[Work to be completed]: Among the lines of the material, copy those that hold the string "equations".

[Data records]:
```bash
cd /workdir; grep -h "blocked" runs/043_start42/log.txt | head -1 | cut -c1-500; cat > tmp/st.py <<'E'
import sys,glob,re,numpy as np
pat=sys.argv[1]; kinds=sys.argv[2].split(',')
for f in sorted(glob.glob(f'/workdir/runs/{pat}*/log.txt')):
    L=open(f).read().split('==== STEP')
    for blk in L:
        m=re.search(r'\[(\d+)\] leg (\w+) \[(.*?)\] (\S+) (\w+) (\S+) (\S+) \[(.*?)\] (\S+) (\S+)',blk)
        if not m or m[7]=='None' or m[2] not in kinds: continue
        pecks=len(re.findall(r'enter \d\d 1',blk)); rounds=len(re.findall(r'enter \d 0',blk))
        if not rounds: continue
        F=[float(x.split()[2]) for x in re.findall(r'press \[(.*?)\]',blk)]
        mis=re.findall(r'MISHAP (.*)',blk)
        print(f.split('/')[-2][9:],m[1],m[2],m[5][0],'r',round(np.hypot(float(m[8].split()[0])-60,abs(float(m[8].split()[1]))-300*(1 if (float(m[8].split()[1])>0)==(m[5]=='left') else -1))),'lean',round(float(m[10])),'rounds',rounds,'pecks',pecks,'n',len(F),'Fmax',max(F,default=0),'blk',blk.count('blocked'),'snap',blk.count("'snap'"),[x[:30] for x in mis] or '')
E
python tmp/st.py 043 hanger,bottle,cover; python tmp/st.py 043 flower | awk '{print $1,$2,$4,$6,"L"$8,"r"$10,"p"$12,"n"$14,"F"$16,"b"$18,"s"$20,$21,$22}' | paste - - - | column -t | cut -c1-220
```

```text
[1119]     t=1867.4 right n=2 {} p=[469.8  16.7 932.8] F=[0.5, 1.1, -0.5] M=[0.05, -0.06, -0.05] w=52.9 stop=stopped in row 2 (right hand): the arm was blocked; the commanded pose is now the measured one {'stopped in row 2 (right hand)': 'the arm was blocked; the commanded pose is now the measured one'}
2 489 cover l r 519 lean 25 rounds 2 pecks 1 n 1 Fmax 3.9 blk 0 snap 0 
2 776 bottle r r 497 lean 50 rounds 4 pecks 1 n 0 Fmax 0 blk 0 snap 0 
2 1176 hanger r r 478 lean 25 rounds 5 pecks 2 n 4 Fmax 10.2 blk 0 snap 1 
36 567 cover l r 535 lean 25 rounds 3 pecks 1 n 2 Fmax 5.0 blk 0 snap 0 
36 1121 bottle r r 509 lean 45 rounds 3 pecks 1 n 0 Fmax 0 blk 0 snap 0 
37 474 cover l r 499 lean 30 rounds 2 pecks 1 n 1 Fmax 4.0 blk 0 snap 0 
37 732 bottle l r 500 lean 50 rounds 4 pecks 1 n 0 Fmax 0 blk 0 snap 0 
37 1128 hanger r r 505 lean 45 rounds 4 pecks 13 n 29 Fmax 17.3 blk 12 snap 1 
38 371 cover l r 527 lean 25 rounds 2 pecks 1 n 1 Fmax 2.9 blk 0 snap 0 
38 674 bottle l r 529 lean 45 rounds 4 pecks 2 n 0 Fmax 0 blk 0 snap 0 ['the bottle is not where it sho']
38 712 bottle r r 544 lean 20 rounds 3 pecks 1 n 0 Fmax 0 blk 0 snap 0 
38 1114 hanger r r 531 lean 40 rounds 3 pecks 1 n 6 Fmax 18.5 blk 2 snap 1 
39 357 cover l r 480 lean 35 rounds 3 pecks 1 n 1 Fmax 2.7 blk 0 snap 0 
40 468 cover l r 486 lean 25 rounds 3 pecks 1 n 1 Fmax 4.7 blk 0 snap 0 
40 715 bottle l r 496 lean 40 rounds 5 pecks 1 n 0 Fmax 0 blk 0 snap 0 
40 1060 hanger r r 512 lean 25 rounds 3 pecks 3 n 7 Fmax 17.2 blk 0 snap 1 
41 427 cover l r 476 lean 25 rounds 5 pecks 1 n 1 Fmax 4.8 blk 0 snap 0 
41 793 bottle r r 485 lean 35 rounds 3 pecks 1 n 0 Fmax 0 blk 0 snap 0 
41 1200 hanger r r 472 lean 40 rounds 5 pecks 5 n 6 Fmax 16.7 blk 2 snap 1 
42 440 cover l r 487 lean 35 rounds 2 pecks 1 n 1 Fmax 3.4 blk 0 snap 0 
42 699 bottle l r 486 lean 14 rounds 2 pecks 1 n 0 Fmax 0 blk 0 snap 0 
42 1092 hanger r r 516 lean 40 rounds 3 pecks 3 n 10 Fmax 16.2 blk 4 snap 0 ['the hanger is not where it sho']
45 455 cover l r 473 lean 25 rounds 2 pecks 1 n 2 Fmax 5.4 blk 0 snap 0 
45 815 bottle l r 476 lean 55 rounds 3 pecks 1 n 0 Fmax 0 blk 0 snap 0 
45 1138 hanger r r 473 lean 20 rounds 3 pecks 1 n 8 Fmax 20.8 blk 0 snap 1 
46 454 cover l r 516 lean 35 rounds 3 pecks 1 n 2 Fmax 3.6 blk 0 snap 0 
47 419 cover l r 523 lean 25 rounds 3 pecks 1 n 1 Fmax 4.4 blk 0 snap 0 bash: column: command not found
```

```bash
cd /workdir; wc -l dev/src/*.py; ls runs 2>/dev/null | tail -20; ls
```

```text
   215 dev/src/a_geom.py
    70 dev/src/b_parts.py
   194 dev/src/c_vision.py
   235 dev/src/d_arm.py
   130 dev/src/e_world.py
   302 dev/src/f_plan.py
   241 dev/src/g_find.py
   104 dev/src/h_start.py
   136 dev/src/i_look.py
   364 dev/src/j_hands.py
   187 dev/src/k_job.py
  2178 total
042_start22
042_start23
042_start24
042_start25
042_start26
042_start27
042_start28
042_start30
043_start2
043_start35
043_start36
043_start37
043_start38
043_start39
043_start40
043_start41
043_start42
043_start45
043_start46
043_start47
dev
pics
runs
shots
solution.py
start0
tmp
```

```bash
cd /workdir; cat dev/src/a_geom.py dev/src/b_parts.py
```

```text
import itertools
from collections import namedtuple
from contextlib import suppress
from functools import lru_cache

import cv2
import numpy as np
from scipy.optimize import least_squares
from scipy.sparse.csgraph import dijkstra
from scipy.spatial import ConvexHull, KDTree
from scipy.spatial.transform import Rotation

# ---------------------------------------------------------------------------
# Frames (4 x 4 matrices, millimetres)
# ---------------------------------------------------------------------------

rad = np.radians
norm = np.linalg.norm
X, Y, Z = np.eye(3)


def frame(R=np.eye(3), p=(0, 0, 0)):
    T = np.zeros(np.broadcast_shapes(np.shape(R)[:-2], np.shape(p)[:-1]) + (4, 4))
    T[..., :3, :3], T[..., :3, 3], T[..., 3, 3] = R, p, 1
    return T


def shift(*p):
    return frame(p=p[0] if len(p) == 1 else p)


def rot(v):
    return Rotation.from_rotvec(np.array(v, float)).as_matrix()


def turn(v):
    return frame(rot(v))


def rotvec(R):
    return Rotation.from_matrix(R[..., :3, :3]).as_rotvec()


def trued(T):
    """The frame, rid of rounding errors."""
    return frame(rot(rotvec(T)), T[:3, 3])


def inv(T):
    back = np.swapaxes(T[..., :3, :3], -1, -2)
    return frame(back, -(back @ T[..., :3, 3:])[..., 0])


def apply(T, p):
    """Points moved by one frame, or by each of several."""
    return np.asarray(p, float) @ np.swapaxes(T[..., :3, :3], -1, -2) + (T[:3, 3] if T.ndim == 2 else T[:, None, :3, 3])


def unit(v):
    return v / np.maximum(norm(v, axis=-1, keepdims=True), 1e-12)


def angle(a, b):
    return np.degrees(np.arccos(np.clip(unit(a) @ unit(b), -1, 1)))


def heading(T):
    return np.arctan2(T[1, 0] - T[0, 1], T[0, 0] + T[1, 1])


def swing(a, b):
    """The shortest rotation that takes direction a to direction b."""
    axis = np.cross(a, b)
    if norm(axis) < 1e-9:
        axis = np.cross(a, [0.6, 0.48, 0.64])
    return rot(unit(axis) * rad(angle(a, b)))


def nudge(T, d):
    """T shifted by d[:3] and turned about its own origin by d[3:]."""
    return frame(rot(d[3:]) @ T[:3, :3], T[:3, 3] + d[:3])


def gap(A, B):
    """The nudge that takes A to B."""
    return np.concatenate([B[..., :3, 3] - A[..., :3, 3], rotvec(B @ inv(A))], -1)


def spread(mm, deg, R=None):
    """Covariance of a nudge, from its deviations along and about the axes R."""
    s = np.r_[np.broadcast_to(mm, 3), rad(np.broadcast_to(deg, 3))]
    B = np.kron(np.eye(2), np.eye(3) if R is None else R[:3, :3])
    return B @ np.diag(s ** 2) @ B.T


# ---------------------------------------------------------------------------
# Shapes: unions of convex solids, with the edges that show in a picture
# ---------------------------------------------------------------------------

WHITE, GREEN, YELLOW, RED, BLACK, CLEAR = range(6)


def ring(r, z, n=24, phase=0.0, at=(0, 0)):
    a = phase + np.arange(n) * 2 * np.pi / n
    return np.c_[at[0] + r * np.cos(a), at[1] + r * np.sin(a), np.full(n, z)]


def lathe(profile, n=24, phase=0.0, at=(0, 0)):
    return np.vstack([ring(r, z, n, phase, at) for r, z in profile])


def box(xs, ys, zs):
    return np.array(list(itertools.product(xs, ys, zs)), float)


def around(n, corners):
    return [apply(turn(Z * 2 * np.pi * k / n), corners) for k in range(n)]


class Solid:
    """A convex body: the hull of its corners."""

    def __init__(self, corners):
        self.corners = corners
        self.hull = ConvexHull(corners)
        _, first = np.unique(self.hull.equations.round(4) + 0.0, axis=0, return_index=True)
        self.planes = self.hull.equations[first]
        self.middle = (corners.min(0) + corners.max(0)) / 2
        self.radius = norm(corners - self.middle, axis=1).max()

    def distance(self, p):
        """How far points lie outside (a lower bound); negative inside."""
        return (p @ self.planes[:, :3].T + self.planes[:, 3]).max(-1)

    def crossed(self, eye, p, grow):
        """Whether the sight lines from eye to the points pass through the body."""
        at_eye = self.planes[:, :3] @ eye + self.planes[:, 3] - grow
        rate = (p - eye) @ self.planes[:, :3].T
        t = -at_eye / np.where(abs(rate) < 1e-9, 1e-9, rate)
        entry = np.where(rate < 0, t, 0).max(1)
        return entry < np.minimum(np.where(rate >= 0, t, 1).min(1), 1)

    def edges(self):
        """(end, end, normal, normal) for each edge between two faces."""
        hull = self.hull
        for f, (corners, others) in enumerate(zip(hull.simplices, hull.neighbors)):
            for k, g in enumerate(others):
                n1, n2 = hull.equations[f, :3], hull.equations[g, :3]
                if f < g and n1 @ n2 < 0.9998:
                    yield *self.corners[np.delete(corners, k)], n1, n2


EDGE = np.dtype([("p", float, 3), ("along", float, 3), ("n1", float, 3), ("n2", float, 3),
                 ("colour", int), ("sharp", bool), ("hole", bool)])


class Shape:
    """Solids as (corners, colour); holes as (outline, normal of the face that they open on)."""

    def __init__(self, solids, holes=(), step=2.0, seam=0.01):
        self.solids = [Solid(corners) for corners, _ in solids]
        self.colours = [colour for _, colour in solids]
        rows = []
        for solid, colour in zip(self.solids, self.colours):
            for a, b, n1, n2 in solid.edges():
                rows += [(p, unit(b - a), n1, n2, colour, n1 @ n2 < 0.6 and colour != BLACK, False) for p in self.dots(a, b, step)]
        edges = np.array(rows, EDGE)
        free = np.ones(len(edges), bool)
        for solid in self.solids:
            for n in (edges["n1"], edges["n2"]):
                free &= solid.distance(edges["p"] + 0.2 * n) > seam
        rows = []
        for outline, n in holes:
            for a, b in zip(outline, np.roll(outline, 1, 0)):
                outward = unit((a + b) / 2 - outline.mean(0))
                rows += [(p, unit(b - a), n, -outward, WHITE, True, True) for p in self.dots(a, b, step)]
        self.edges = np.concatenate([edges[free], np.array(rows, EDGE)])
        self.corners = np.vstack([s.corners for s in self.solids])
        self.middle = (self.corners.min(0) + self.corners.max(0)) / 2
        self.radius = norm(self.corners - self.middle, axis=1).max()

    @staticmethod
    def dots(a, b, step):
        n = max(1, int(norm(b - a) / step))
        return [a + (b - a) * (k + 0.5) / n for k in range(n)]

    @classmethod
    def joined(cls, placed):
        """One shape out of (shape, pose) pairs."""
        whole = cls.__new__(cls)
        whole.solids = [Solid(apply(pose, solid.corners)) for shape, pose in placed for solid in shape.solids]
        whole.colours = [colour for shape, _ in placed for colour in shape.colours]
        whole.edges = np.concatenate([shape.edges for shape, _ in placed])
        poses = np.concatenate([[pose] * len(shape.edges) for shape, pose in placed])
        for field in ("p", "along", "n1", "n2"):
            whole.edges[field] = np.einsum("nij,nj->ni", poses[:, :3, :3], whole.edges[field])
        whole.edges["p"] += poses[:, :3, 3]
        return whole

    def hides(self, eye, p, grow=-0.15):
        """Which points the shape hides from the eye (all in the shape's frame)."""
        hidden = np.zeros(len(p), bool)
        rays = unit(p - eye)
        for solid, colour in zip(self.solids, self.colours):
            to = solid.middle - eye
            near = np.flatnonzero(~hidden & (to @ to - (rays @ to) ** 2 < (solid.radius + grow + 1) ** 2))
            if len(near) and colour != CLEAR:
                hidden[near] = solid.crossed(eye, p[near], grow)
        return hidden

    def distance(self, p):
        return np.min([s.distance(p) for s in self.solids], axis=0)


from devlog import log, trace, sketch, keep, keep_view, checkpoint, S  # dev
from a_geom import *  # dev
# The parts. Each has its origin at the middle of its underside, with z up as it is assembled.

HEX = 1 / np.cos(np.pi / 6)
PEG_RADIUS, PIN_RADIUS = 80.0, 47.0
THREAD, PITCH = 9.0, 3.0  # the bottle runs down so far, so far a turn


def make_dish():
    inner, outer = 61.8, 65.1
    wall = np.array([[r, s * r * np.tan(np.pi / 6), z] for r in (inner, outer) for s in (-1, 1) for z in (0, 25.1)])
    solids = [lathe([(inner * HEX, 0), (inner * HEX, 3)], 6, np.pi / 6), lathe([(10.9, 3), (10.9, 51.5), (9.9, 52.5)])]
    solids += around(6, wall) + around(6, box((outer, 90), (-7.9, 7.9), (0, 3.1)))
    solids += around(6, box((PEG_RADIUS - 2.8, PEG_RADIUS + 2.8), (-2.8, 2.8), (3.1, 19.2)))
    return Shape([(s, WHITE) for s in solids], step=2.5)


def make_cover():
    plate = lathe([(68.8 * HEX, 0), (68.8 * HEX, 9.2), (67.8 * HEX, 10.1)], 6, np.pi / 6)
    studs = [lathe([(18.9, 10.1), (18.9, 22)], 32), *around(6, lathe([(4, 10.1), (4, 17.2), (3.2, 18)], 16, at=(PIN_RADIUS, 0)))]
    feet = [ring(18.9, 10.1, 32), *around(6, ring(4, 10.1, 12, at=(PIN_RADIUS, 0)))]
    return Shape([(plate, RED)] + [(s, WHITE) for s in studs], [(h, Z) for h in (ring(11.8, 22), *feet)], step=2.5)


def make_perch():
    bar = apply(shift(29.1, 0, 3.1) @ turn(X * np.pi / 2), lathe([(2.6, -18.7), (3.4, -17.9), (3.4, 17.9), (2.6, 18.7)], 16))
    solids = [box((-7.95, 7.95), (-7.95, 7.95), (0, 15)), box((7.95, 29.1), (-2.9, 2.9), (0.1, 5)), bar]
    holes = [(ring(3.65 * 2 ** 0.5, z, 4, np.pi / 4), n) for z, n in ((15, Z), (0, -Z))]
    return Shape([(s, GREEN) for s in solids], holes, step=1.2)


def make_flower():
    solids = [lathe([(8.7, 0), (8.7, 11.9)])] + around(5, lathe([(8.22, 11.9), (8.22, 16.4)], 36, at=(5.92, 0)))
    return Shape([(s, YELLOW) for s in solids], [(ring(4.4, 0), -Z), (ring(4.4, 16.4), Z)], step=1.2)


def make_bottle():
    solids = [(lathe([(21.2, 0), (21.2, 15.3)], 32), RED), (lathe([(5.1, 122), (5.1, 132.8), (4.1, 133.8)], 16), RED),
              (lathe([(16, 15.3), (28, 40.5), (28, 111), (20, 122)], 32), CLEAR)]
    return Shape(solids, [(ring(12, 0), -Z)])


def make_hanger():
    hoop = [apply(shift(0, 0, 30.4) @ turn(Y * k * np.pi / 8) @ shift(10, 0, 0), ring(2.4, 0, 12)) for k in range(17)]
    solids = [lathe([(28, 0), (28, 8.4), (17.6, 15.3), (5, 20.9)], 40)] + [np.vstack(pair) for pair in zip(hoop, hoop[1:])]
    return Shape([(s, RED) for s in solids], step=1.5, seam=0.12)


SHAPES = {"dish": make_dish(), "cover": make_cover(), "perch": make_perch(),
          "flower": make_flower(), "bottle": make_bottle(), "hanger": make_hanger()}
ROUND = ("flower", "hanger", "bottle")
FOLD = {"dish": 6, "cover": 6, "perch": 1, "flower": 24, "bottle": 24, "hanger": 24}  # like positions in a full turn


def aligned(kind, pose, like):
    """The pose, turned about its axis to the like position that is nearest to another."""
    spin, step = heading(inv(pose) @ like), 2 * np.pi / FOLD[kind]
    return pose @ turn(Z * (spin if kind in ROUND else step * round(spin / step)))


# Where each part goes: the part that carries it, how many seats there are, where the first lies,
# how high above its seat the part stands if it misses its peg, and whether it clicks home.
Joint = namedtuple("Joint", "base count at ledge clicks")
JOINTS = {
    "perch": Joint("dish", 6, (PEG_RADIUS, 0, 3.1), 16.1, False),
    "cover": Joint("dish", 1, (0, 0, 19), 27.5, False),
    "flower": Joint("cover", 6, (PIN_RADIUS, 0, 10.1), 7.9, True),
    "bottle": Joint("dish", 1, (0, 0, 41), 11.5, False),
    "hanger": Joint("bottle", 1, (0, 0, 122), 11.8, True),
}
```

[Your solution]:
        _, first = np.unique(self.hull.equations.round(4) + 0.0, axis=0, return_index=True)
        self.planes = self.hull.equations[first]
                n1, n2 = hull.equations[f, :3], hull.equations[g, :3]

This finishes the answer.